Of me being ready to have that first big fandom experience. Of a show jam-packed with all the things that speak to my creative id-brain, from the actors to the genre to the story to even the music and cinematography. And, then finally, a friend/peer group of REALLY insanely imaginative and talented people to knock around and 'play' with.Being in this fandom not only represents the bulk of my writing life by sheer quantity, but in terms of MONUMENTAL inspiration. I have never written more and I have never written more passionately than I have in this fandom.
Well, it started for me with the actors. I'd loved Jensen in Dark Angel and I'd subsequently followed him to Dawson's Creek and then Smallville; I'd adored Jared in Gilmore Girls and was overjoyed at the prospect of seeing him co-headline a show. The fact that he'd be doing so with Jensen was just....amazing! I was over the moon excited.
And then, going back to my nerdily fannish family, we're HUGE horror buffs and we love supernatural stories. It was pretty routine for us to go to the video store on a Friday night, rent all the Nightmare on Elm Street movies or all the Friday the 13th movies or just 8 or 10 random horror movies and then hole up for the entire weekend, marathonning our way through them. So, not only was I getting these actors that I already knew I loved, I was getting them in a show that fell right in my wheelhouse of interests.
And then, the part that makes the rest of it hold together for me--both pre-air and post--is that, for all the outward trappings, it's a show about family. Two brothers, searching for their missing father.

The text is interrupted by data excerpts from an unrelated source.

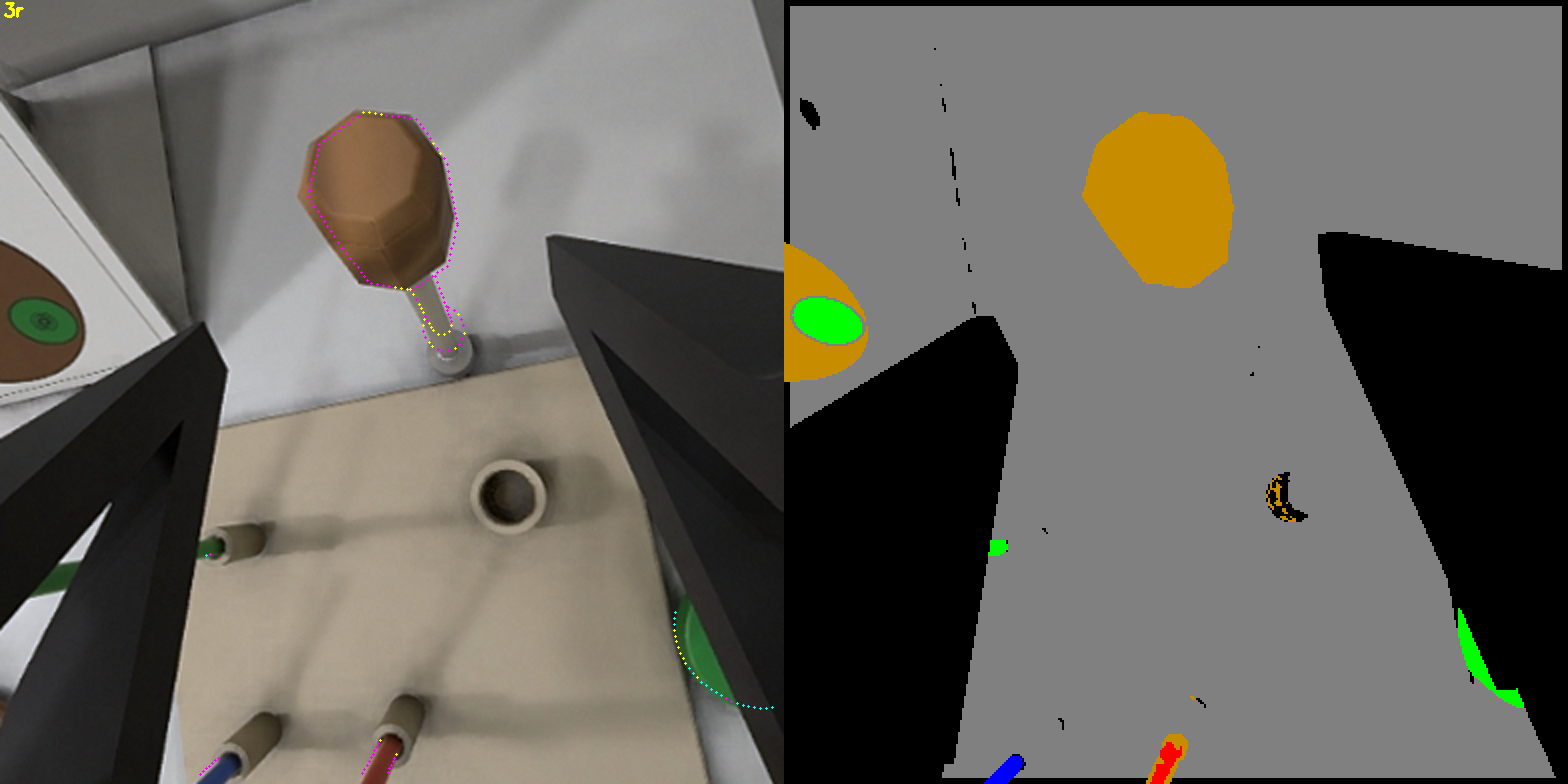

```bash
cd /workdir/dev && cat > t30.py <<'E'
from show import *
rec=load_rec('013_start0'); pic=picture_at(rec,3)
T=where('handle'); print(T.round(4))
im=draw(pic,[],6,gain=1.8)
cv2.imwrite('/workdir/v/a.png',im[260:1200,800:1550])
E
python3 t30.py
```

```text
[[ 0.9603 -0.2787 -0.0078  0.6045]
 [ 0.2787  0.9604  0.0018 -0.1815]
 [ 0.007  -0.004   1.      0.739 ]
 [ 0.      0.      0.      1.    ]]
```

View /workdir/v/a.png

And then, once I'd started watching, there's a lot in the show itself that speaks to me on a very personal level. I grew up in the Midwest. I was born in Chicago, but I spent a good percentage of my time with my father's family in (very) rural Illinois, and so that blue collar, Midwestern sensibility, the classic car, the classic music, the leather jacket and swagger was straight from the backdrop of my own life. As well, my family was pretty poor and we did a lot of...well, less than ideal living, and moving a lot, often just ahead of eviction. Again, it was mainly within Chicago itself, but I could--did, DO--relate in a really visceral way. With Dean, I saw the part of myself that is the older sibling, the one who had to both raise and protect my younger brother, the one who had to bear an unfair portion of the burden as co-parent at a point in time when you're really too young to be trusted with your own life let alone someone else's; in Sam, I saw the part of myself that DEEPLY resented that life and wanted nothing more than to be and find and live "normal", all the while life itself seemed to be conspiring against any efforts to make it so. ...so really, the show had (somewhat literally) ME written all over it.And in later seasons, there's still that strong bond of family with Sam and Dean, but it's enlarged to encompass my other interest in found family; the family that we make for ourself when we leave the nest and go out in the world. I mean...there's a lot I love about the show and there's a lot to love, but without that interweaving story about family and what it means and what you'll do for family, I don't know that any of this would've held me so enchanted for so long. I mean...it's been EIGHT YEARS, and I was still flopping around on my couch making dolphin noises last night just like it was the first year. I can't say that about too many shows.